Categories: uncategorized
Date: 29 May 2006 11:27:07
As mentioned in the previous post I feel DIY:the rise of lo-fi culture by Amy Spencer should be mandatory reading for anybody interested / involved in alt worship and/ or emergent church / emerging church. Whilst I may at times run the risk of being accused of being reductionaist let me start with a quote and then explain why.
"Subcultures often have to search for their place in the world, with participants moving away from their hometowns and forming communities in unfamiliar environments. In the 40s and 50s, restless youths moved to New York and San Francisco from smaller suburban or rural communities, looking to find themselves and like-minded comrades in the big cities....The early punk musicians, and other artists who worked alongside them, followed this artistic tradition of building a new creative community within an existing urban structure but separate in its ideas and aspirations. New York was their territory, the place where so many previous art movements had grown. Many punks moved from the suburbs looking for excitement and validation of their identity. Here punk was set in the middle classes, with middle class youth from the suburbs looking for an escape route from a life they felt to be dull and predictable." (Spencer, A, (2005), DIY: THE RISE OF LO-FI CULTURE, Marion Boyars, London pp 234 - 235).
Whilst the whole thing of alt worship, emerging and emergent church may be starting to look like it's getting stale and be moving away from the original ideas that is because it is following the established pattern of any DIY movement, inside or outside the church. It has made that jump from radical underground expression to being known and seeing the incorporation of many of the "safer" elements into the mainstream, as another "consumer choice".
As with DIY movements we have also seen the development of two distinct sets of community, which do overlap and meet in certain spaces,such as Greenbelt, but largely have developed seperately due to their nature. Firstly, there are the "professionals" many of whom now hold positions of leadership & influence. These people are those who make atleast part of their living from the phenomenon they have helped to create. They are the people who were often there on the ground floor and it is their frustrations we owe alot to. That said, they are people who themselves are now part of the situation they started trying to change because of the power they now hold.
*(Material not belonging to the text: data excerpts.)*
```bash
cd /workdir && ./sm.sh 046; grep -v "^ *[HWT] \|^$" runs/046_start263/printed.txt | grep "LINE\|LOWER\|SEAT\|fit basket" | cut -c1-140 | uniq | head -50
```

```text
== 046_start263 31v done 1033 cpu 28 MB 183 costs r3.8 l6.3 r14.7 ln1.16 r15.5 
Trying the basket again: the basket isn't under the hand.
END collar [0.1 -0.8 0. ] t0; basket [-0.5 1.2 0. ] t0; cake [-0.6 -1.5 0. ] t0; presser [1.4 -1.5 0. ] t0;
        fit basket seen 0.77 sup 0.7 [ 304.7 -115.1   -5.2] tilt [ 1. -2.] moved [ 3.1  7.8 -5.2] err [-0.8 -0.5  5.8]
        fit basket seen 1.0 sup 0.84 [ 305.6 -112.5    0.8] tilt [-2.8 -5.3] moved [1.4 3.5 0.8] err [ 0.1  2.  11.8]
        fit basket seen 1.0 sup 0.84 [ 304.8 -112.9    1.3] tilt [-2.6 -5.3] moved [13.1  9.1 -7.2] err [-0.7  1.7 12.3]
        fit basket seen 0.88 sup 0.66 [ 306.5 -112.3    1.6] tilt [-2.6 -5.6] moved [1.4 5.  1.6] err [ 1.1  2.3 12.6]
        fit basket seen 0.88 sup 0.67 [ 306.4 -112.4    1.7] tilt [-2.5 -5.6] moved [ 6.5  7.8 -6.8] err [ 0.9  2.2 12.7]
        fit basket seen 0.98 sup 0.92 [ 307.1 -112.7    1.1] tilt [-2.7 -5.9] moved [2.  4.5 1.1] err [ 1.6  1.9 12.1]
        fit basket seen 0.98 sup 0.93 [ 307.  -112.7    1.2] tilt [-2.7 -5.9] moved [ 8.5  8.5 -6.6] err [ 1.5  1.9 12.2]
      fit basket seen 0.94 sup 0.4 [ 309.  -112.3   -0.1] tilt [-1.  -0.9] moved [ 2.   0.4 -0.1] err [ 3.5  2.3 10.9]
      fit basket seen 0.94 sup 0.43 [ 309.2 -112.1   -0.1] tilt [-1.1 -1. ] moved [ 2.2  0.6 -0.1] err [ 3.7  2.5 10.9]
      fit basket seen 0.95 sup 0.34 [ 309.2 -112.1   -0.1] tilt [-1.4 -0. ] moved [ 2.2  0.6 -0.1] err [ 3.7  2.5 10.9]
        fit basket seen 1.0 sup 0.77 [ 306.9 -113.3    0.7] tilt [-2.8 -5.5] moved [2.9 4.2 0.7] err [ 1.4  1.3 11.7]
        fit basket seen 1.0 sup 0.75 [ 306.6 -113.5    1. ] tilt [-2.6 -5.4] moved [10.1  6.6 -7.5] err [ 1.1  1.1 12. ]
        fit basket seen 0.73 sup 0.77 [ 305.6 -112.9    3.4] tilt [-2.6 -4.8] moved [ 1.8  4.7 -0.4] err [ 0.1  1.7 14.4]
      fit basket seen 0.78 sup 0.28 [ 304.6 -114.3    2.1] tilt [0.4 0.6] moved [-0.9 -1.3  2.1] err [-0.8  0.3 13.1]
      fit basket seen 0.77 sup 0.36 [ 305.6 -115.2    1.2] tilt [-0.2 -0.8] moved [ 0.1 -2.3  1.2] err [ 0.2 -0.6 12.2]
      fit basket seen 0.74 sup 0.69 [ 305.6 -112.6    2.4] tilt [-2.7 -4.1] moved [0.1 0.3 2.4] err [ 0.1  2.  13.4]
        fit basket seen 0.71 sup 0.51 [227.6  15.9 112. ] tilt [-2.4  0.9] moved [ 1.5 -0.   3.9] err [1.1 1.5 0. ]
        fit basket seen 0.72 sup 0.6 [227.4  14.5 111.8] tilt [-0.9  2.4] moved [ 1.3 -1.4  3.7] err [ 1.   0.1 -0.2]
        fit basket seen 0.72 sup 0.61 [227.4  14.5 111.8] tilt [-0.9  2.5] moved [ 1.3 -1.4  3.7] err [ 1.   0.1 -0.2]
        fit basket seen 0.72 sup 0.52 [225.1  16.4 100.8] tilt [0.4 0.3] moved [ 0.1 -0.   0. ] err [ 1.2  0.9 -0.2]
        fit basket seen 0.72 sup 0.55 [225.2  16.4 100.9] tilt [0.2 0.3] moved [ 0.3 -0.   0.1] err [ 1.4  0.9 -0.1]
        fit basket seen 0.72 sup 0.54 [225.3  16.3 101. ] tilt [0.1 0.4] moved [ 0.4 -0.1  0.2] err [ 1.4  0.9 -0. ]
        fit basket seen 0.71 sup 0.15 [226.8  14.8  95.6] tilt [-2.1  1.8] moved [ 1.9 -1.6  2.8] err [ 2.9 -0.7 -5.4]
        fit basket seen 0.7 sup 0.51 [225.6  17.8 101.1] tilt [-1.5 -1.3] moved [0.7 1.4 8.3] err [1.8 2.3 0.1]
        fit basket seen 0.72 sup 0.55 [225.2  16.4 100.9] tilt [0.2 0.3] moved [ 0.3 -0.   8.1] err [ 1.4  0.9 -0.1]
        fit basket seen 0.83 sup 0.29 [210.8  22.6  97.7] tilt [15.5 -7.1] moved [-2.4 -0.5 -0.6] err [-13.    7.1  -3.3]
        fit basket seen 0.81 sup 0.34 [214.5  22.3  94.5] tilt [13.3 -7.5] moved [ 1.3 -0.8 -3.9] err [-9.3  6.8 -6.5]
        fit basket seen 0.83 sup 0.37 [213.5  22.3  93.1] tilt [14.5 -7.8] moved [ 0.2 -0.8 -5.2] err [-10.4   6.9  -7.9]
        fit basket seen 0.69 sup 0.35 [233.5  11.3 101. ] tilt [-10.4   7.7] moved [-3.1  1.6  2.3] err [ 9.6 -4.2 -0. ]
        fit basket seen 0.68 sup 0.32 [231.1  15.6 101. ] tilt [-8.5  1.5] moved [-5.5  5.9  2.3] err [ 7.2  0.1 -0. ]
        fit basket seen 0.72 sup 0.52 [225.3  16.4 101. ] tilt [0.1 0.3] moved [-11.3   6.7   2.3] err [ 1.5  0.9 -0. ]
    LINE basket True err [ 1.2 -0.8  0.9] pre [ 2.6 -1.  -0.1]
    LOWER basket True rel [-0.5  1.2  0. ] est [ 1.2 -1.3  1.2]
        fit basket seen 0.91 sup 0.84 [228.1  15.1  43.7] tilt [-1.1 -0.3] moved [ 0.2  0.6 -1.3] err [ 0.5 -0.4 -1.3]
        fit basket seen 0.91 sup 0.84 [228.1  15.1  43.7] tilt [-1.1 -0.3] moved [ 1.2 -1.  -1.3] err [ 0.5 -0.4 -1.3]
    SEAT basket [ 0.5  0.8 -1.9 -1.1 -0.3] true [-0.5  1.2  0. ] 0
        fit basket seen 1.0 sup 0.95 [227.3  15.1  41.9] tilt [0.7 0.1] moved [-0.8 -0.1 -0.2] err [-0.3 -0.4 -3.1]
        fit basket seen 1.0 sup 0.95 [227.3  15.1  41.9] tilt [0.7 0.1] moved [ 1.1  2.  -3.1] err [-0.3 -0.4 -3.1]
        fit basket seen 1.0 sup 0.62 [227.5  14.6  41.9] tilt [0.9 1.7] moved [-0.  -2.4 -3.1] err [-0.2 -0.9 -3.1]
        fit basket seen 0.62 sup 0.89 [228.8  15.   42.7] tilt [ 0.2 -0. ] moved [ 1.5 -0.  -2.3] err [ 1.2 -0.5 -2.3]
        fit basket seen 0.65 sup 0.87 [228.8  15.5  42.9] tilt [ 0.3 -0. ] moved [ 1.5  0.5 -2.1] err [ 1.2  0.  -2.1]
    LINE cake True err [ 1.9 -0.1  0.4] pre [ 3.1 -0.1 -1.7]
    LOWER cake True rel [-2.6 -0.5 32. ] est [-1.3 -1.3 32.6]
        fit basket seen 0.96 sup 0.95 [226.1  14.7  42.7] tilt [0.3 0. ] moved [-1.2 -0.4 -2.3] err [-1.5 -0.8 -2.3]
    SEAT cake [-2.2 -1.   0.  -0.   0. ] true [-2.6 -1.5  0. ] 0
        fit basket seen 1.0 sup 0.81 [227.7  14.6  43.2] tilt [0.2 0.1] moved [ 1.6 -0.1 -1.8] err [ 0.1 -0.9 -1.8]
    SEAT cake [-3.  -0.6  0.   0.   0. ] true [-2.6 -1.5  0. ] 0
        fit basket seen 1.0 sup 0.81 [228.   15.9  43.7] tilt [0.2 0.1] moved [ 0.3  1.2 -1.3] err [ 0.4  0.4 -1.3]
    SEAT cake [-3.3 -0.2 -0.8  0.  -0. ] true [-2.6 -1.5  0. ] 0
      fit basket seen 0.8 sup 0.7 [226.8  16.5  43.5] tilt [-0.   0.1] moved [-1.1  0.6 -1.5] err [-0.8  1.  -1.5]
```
Then there are the "grassroots" who use the media which have been created to support the whole sub-culture of "alt worship", "emerging" & "emergent church" .
We are the "fans" who use media like the Wibsite to create networks, aswell as create our own small scale part of the sub-culture, through wiblogs, etc. We know we will never be successful in terms of being visible or involved in leadership and are largely self-indulgent but we enjoy it. Also and more importantly many of us involved in this whole area ,(who if we're honest doesn't fit nicely into any of the labels and descriptions that the professional grouping use), are here because we are the slight misfits in mainstream churches. The people who get frustrated because we have turned up year in year out being expected to fit into Churchianity. Many of us have come to a stage where we have found being honest with God and ourselves has meant rejecting alot of the expectations of "Churchianity" but without rejecting God and so now we are searching for a way to live authentic faith in a way which suits us. Through the use of lo-fi DIY stuff we are connecting with others like ourselves and finding out we don't need to be told what our faith should be like, we are finding out that you don't need to have permission to be a Christian and that despite what it seems like sometimes there are other people like us out there,which we can form community with and find support from.
The DIY culture and history also teaches us how we can be a community who are coming from different places but all co-operating together, not believing the lie that the "other" is dangerous. If I've got it right on this site I'm sharing ideas and learning about our heritage, with people from a range of traditions,(I'm a Baptist sharing with Orthodox, Methodist, Catholic, Cof E, NFI, and Hillsong - hope I've got that about right in terms of where people are). What we're doing is learning that beyond the segregation that the denominational system inadvertantly leads to there are others who are just like us and by sharing we can actually move forward.
Looking at the situation alot of mainstream denominations are getting themselves into I think that DIY culture in the church (in widest term) is going to become more important. There are alot of us who refuse to be "church leavers" who want to invest time engaging with others from a range of theological perspectives to develop our understanding of God and thinking about a range of issues regarding spirituality and our understanding of scripture (including but most definately going beyond the issue of sexuality) and are finding that this is impossible, (or certainly challenging), within our home churches. The "grass roots" emergent type of subculture which has developed is the one place in the church where I think that it really doesn't matter if you are married, single, gay, straight, bi, balck, white, young, old, liberal, evangelical, radical or whatever.
Reading the book will also be useful because I think churches fall into the trap of trying to find a formular and keeping to it. DIY has shown that there is and has to be evolution and space for each generation to develop its own networks and ideas, reinventing ideas from and expressing frustration with previous times and ways of doing things.